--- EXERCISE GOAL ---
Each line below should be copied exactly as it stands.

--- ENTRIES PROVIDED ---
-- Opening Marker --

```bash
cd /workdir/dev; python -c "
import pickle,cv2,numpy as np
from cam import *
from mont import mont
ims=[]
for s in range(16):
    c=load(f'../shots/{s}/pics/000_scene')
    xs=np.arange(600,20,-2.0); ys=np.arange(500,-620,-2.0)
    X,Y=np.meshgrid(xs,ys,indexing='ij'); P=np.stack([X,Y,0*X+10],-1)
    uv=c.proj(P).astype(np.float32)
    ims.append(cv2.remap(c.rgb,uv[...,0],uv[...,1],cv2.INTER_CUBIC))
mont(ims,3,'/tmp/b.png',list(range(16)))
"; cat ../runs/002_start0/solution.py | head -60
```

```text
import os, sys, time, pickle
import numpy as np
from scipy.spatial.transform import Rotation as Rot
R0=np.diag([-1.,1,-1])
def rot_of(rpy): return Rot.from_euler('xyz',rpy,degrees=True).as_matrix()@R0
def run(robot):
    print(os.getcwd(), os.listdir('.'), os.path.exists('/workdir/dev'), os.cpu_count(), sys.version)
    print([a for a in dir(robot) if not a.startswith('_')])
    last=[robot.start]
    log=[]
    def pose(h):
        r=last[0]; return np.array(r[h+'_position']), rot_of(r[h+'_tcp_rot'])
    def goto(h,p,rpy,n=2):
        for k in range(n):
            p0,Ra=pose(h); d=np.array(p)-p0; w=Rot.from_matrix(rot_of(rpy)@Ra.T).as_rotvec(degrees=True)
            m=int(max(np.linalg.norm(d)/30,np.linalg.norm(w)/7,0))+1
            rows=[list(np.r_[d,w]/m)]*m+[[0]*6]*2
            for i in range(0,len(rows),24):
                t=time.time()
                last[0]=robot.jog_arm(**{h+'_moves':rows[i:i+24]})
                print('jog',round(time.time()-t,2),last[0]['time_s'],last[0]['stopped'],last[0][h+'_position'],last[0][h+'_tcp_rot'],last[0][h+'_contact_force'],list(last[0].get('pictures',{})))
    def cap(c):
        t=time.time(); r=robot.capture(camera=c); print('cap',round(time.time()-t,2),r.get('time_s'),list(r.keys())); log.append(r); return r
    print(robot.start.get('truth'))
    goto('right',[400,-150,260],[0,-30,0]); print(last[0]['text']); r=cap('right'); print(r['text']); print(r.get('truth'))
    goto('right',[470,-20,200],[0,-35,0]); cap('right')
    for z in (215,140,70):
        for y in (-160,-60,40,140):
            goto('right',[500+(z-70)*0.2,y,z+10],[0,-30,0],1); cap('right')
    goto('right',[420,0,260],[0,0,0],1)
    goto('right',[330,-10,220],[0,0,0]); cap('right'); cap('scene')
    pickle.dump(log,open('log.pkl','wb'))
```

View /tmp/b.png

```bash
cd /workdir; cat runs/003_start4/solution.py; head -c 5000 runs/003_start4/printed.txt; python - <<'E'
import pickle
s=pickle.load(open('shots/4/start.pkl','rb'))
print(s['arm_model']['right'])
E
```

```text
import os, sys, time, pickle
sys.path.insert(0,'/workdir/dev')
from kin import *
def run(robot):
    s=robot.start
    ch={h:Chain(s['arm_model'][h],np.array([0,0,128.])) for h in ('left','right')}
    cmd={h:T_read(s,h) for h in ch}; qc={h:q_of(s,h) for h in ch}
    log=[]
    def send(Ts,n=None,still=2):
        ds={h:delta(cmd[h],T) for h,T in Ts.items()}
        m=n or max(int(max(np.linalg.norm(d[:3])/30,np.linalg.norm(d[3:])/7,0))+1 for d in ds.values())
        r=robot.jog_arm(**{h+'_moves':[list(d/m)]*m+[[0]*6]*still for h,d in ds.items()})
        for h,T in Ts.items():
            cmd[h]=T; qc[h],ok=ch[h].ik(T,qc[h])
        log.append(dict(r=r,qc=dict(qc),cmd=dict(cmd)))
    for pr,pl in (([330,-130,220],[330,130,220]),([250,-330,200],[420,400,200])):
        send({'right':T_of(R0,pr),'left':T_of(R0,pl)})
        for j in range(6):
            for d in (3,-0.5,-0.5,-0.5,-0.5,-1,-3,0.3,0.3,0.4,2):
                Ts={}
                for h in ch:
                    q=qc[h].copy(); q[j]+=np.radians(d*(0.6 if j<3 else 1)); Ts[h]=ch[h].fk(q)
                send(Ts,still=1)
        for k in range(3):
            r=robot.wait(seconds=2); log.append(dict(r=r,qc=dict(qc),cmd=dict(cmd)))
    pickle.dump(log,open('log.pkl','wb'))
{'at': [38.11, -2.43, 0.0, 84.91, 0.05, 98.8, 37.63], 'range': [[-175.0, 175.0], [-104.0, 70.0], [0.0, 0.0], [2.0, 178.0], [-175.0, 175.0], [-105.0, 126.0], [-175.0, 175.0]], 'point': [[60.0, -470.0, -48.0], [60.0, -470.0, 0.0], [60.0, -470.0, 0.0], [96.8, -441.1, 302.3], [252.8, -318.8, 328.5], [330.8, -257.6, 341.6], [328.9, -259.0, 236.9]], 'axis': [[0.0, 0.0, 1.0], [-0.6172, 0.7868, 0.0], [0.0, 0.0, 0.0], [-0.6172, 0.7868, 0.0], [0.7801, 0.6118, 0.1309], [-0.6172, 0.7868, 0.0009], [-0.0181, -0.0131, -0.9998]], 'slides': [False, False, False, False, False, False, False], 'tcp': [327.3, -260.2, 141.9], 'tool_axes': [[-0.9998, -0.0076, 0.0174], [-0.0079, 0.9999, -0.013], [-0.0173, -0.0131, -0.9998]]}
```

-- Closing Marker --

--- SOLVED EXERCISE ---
```bash
cd /workdir/dev; python -c "
import pickle,cv2,numpy as np
from cam import *
from mont import mont
ims=[]
for s in range(16):
    c=load(f'../shots/{s}/pics/000_scene')
    xs=np.arange(600,20,-2.0); ys=np.arange(500,-620,-2.0)
    X,Y=np.meshgrid(xs,ys,indexing='ij'); P=np.stack([X,Y,0*X+10],-1)
    uv=c.proj(P).astype(np.float32)
    ims.append(cv2.remap(c.rgb,uv[...,0],uv[...,1],cv2.INTER_CUBIC))
mont(ims,3,'/tmp/b.png',list(range(16)))
"; cat ../runs/002_start0/solution.py | head -60
```

```text
import os, sys, time, pickle
import numpy as np
from scipy.spatial.transform import Rotation as Rot
R0=np.diag([-1.,1,-1])
def rot_of(rpy): return Rot.from_euler('xyz',rpy,degrees=True).as_matrix()@R0
def run(robot):
    print(os.getcwd(), os.listdir('.'), os.path.exists('/workdir/dev'), os.cpu_count(), sys.version)
    print([a for a in dir(robot) if not a.startswith('_')])
    last=[robot.start]
    log=[]
    def pose(h):
        r=last[0]; return np.array(r[h+'_position']), rot_of(r[h+'_tcp_rot'])
    def goto(h,p,rpy,n=2):
        for k in range(n):
            p0,Ra=pose(h); d=np.array(p)-p0; w=Rot.from_matrix(rot_of(rpy)@Ra.T).as_rotvec(degrees=True)
            m=int(max(np.linalg.norm(d)/30,np.linalg.norm(w)/7,0))+1
            rows=[list(np.r_[d,w]/m)]*m+[[0]*6]*2
            for i in range(0,len(rows),24):
                t=time.time()
                last[0]=robot.jog_arm(**{h+'_moves':rows[i:i+24]})
                print('jog',round(time.time()-t,2),last[0]['time_s'],last[0]['stopped'],last[0][h+'_position'],last[0][h+'_tcp_rot'],last[0][h+'_contact_force'],list(last[0].get('pictures',{})))
    def cap(c):
        t=time.time(); r=robot.capture(camera=c); print('cap',round(time.time()-t,2),r.get('time_s'),list(r.keys())); log.append(r); return r
    print(robot.start.get('truth'))
    goto('right',[400,-150,260],[0,-30,0]); print(last[0]['text']); r=cap('right'); print(r['text']); print(r.get('truth'))
    goto('right',[470,-20,200],[0,-35,0]); cap('right')
    for z in (215,140,70):
        for y in (-160,-60,40,140):
            goto('right',[500+(z-70)*0.2,y,z+10],[0,-30,0],1); cap('right')
    goto('right',[420,0,260],[0,0,0],1)
    goto('right',[330,-10,220],[0,0,0]); cap('right'); cap('scene')
    pickle.dump(log,open('log.pkl','wb'))
```

View /tmp/b.png

```bash
cd /workdir; cat runs/003_start4/solution.py; head -c 5000 runs/003_start4/printed.txt; python - <<'E'
import pickle
s=pickle.load(open('shots/4/start.pkl','rb'))
print(s['arm_model']['right'])
E
```

```text
import os, sys, time, pickle
sys.path.insert(0,'/workdir/dev')
from kin import *
def run(robot):
    s=robot.start
    ch={h:Chain(s['arm_model'][h],np.array([0,0,128.])) for h in ('left','right')}
    cmd={h:T_read(s,h) for h in ch}; qc={h:q_of(s,h) for h in ch}
    log=[]
    def send(Ts,n=None,still=2):
        ds={h:delta(cmd[h],T) for h,T in Ts.items()}
        m=n or max(int(max(np.linalg.norm(d[:3])/30,np.linalg.norm(d[3:])/7,0))+1 for d in ds.values())
        r=robot.jog_arm(**{h+'_moves':[list(d/m)]*m+[[0]*6]*still for h,d in ds.items()})
        for h,T in Ts.items():
            cmd[h]=T; qc[h],ok=ch[h].ik(T,qc[h])
        log.append(dict(r=r,qc=dict(qc),cmd=dict(cmd)))
    for pr,pl in (([330,-130,220],[330,130,220]),([250,-330,200],[420,400,200])):
        send({'right':T_of(R0,pr),'left':T_of(R0,pl)})
        for j in range(6):
            for d in (3,-0.5,-0.5,-0.5,-0.5,-1,-3,0.3,0.3,0.4,2):
                Ts={}
                for h in ch:
                    q=qc[h].copy(); q[j]+=np.radians(d*(0.6 if j<3 else 1)); Ts[h]=ch[h].fk(q)
                send(Ts,still=1)
        for k in range(3):
            r=robot.wait(seconds=2); log.append(dict(r=r,qc=dict(qc),cmd=dict(cmd)))
    pickle.dump(log,open('log.pkl','wb'))
{'at': [38.11, -2.43, 0.0, 84.91, 0.05, 98.8, 37.63], 'range': [[-175.0, 175.0], [-104.0, 70.0], [0.0, 0.0], [2.0, 178.0], [-175.0, 175.0], [-105.0, 126.0], [-175.0, 175.0]], 'point': [[60.0, -470.0, -48.0], [60.0, -470.0, 0.0], [60.0, -470.0, 0.0], [96.8, -441.1, 302.3], [252.8, -318.8, 328.5], [330.8, -257.6, 341.6], [328.9, -259.0, 236.9]], 'axis': [[0.0, 0.0, 1.0], [-0.6172, 0.7868, 0.0], [0.0, 0.0, 0.0], [-0.6172, 0.7868, 0.0], [0.7801, 0.6118, 0.1309], [-0.6172, 0.7868, 0.0009], [-0.0181, -0.0131, -0.9998]], 'slides': [False, False, False, False, False, False, False], 'tcp': [327.3, -260.2, 141.9], 'tool_axes': [[-0.9998, -0.0076, 0.0174], [-0.0079, 0.9999, -0.013], [-0.0173, -0.0131, -0.9998]]}
```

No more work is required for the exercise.